Italy is about to hear its first climate-related case. Last June, more than 200 claimants filed a lawsuit against the Italian state. Il Giudizio Universale – “the last judgment” – seeks a ruling to order Italy to reduce its greenhouse-gas emissions by 92 per cent by 2030.

Such disputes and court-ordered reductions in greenhouse-gas emission reductions are set to rise sharply.

Investor lawsuits

However, campaigners are not the only litigants. Legal disputes in investor-state arbitration are increasing too. Sustainable development requires structural economic changes, rethinking how we invest in energy production, transport, manufacturing and mining.

Private foreign investors are turning to international arbitration to protect their investments from host-state conduct. Jus Mundi has collected and reported on more than 70 environment-related investor-state arbitrations in the last decade.

Investor claims have mainly targeted developing countries, over investments lost, values decreased or projects halted, having been denied an environmental permit or licenses, or due to other delays.

Recent claims respond to legal reforms, changes in policies or project cancellations to meet human-rights obligations – the right to water, or to protect local/Indigenous communities.

Western states risk investment tribunals when they try to implement environmental policies. France recently faced an international investment arbitration tribunal, Russian investors pursuing a US$4.6 billion treaty claim over a controversial gold mining project in Guyana. France had halted the project on environment grounds.

Ever more multilateral or bilateral instruments oblige states to strengthen protections for environment and labour, to enforce climate policies and objectives.

More private companies are turning to commercial arbitration to resolve climate-change disputes. In 2019, an International Chamber of Commerce (ICC) taskforce published a report on resolving climate change-related disputes through arbitration. It examined ways that arbitration can resolve international disputes.

As more investors press claims relating to climate policy and as climate change rises up the global agenda, these kinds of cases will only increase, requiring more investor-state and commercial arbitration.

International reach

Across Europe, the landscape for multinational companies’ liability is changing, too. National and EU legislators are focusing more on ESG. Several EU regulatory initiatives aim to steer companies, including multinationals, to deliver long-term business sustainability and to address their wider impacts.

In a groundbreaking judgment in May 2021, The Hague District Court ordered Royal Dutch Shell to reduce its worldwide carbon-dioxide emissions by 45 per cent over 2019 levels by 2030. The implications of this ruling are considerable, setting a precedent for other European courts to consider claims from foreign claimants against companies’ damage abroad.

But it’s not just multinationals ending up in the dock.
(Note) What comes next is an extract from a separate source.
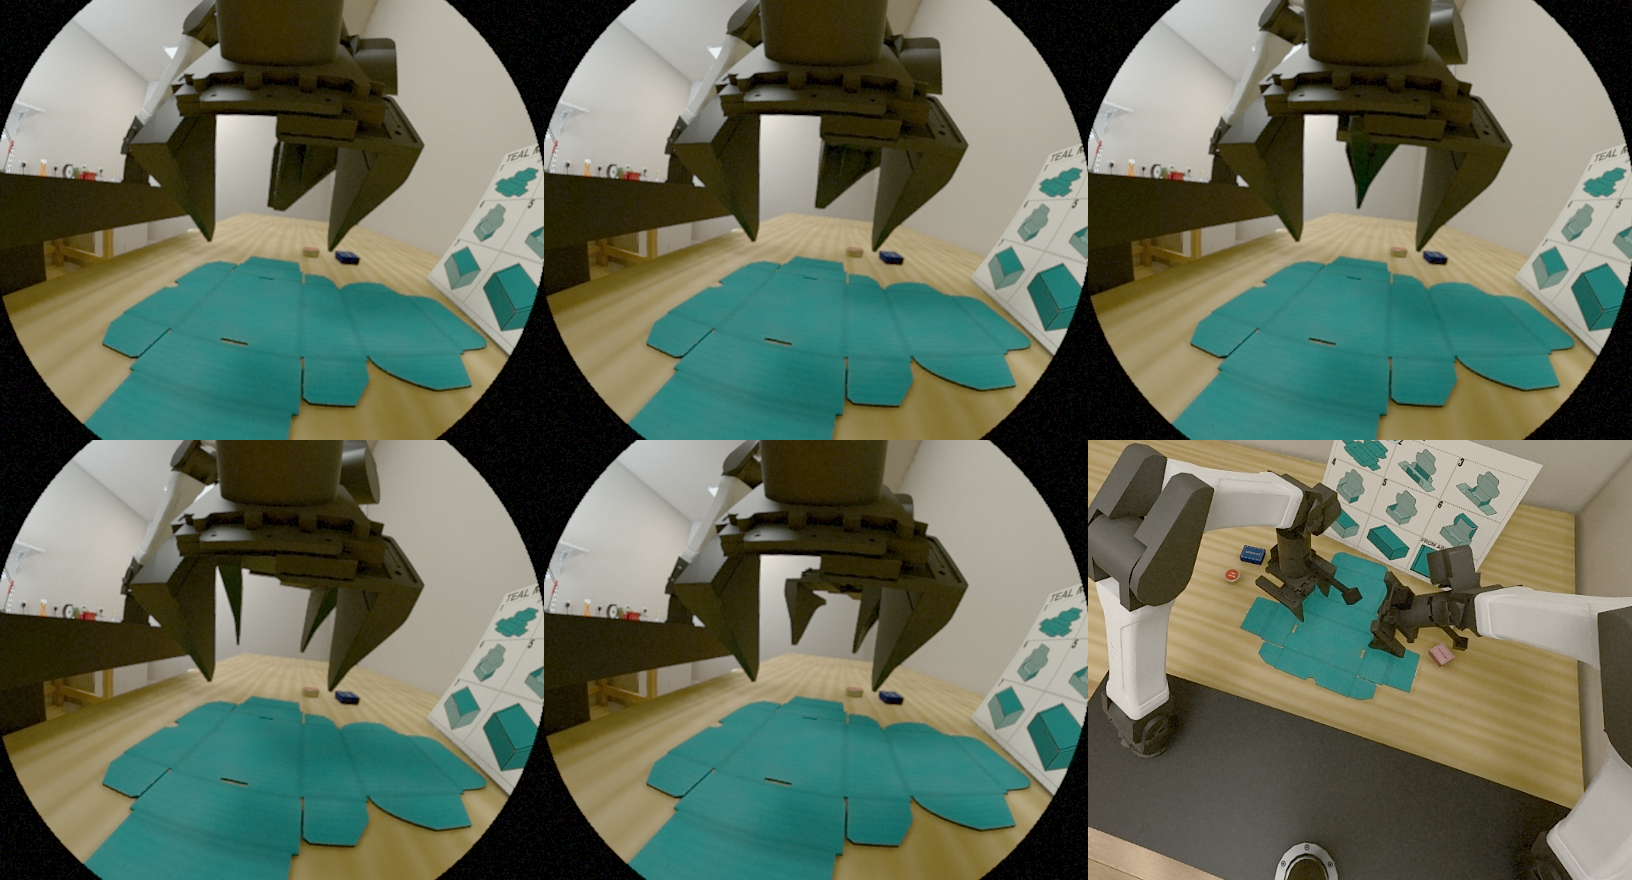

The Arbitration Institute of Stockholm Chamber of Commerce is handling ever more commercial disputes over green technology. Commercial greentech disputes include renewable energy, sustainable waste management, organic food production and more, relating to commercial contracts and investment treaties.

As companies and organisations enter the transition to a low-carbon economy, these cases will only increase in number. Governments and civil society are scrutinising businesses’ marketing strategy and communication for greenwash, too.

Legally speaking, “greenwashing” is when a business creates the impression that it delivers environmentally friendly products and practices when it does not – or not to the extent it claims or implies.

With ever more policy and regulation on climate change and sustainability, at home and abroad, we can expect corresponding growth in related disputes in the years to come.

National courts have set the precedent, seeking to hold governments to their climate commitments. Bodies such as the European Court of Human Rights are likely to follow in holding nations to account for damage from global warming and climate change.

And now that the UN has sanctioned climate change as a human-rights issue, we can expect to see more governments and businesses in the dock.